Winter Reading

What better way to spend your winter break than to read all those books you didn’t have time to read because you were busy reading other books? I thought I’d mention a few things that are on my reading list that deserve more attention than they might otherwise get:

In Good Company: An Anatomy of Corporate Social Responsibility by Dinah Rajak: How has this book not been getting more play? An ethnography of Anglo American (!) a prominent mining company, which starts in London boardrooms and ends in the mine itself. What I’ve read so far is well-written, intelligent, and very ethnographic. A great account of how morality and the market interpenetrate in new ways under CSR which manages to show, rather than tell, the sinister side of this phenomenon in a balanced way.

Going Abroad: Traveling Like An Anthropologist by Robert Gordon: That’s right, a travel book by an anthropologist. Bob Gordon is a superb ethnographer with decades (and decades and decades) of experience working in highly politicized situations (think: Namibia) and who has developed exquisitely tuned bullshit detectors as a result. He is also like a superathlete who can climb over mountains just by looking at them. So when he tells you what sort of shoes to pack or how to ask who is benefiting from the political economy of your touristic encounter, you should probably listen. Great for tourists, and I’d even give this one to graduate students heading into the field.

Prince of Networks: Bruno Latour and Metaphysics by Graham Harman: When this first passed my radar I thought ‘good lord a secondary source on Latour?’ and then I felt a little queasy. But in fact when I started reading this book I found it to be absolutely marvelous. It’s clearly written in some thing like Latour’s style, and does a superb job of covering Latour’s work from Pasteurization of France to Pandora’s Hope (i.e. missing a lot of the more recent stuff), although to be honest it’s not like these books are hard to read. In particular Harman ties Latour to broader philosophical conversations, which is really helpful, although some readers might not be interested in how Latour takes issue with Aristotle’s theory of substance. More useful is the way this orients the reader to the hopping philosophical circles that Harman moves in, and for the biographical and characterological notes on Latour himself. It really, as they used to say in the eighties, ‘lifts the kimono’ on a lot of this stuff. Plus best of all it is available free for download as an open access PDF. Let he who has ears hear.

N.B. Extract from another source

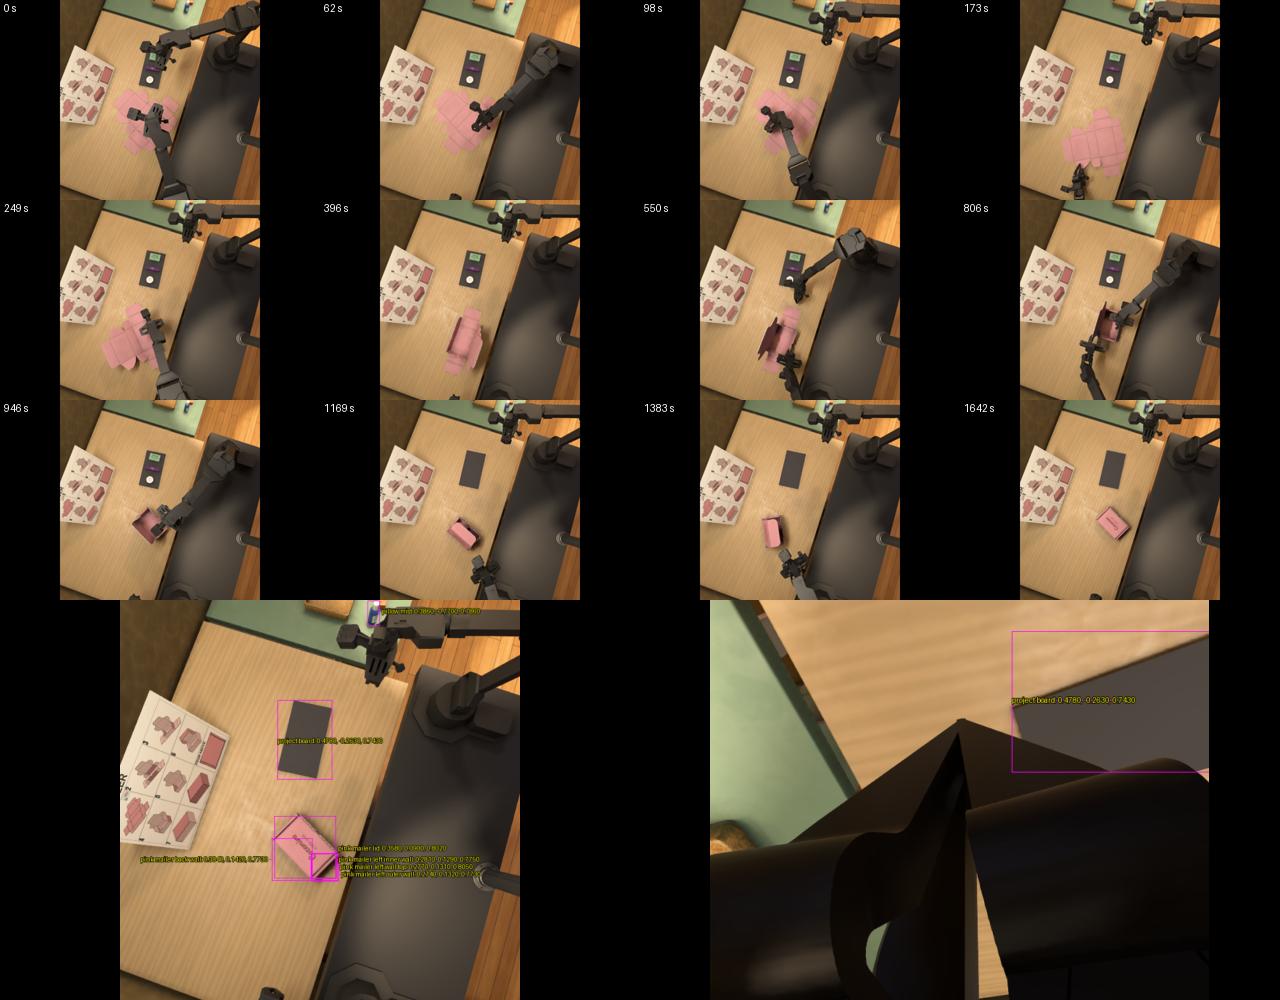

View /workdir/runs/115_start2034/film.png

Uh… I think that’s it for now. What do you all have on your reading lists for the next couple of weeks?

Rex

Alex Golub is an associate professor of anthropology at the University of Hawai‘i at Mānoa. His book Leviathans at The Gold Mine has been published by Duke University Press. You can contact him at rex@savageminds.org

7 thoughts on “Winter Reading

  1. I’m (re)reading Coming of Age in Samoa. I was hoping to read lots of other stuff, but then writing/revisions took over my winter break and now it looks like reading time may not happen. 🙁

  2. I know it’s tacky, but I don’t care, I’ll recommend a new book every anthropologist should read: “Sounding the Depths: Tradition and the Voices of History.” By me: Victor Grauer. It’s available online for free, in blog format, complete with links to over 80 audio and video clips: http://soundingthedepths.blogspot.com/

    The paperback version can be ordered via Amazon.com (http://www.amazon.com/Sounding-Depths-Tradition-Voices-History/dp/1463741758/). I’m posting about it here because I’m hoping someone will be interested enough to discuss it and/or review it.

  3. Since I will be going back to Kenya and the Giriama next year, I will be reading the only book on the subject: “Sacred Void” by David Pagin. Looks like a very interesting book, with alot of ethnographic data.

  4. The main item on my (southern hemisphere) summer reading list is The Dismal Science: How Thinking Like an Economist Undermines Community by Stephen Marglin followed closely by The Public Domain: Enclosing the Commons of the Mind by James Boyle.

  5. This spring I’ll be teaching a gender studies course, my first new prep in three years. In researching my assigned readings I came across Matthew Gutmann’s “The Meanings of Macho: Being a Man in Mexico City.” So far it is the most beautifully written ethnography I have read in several years. Probably not a keeper for my undergrad course, but I’ll be reading it for myself!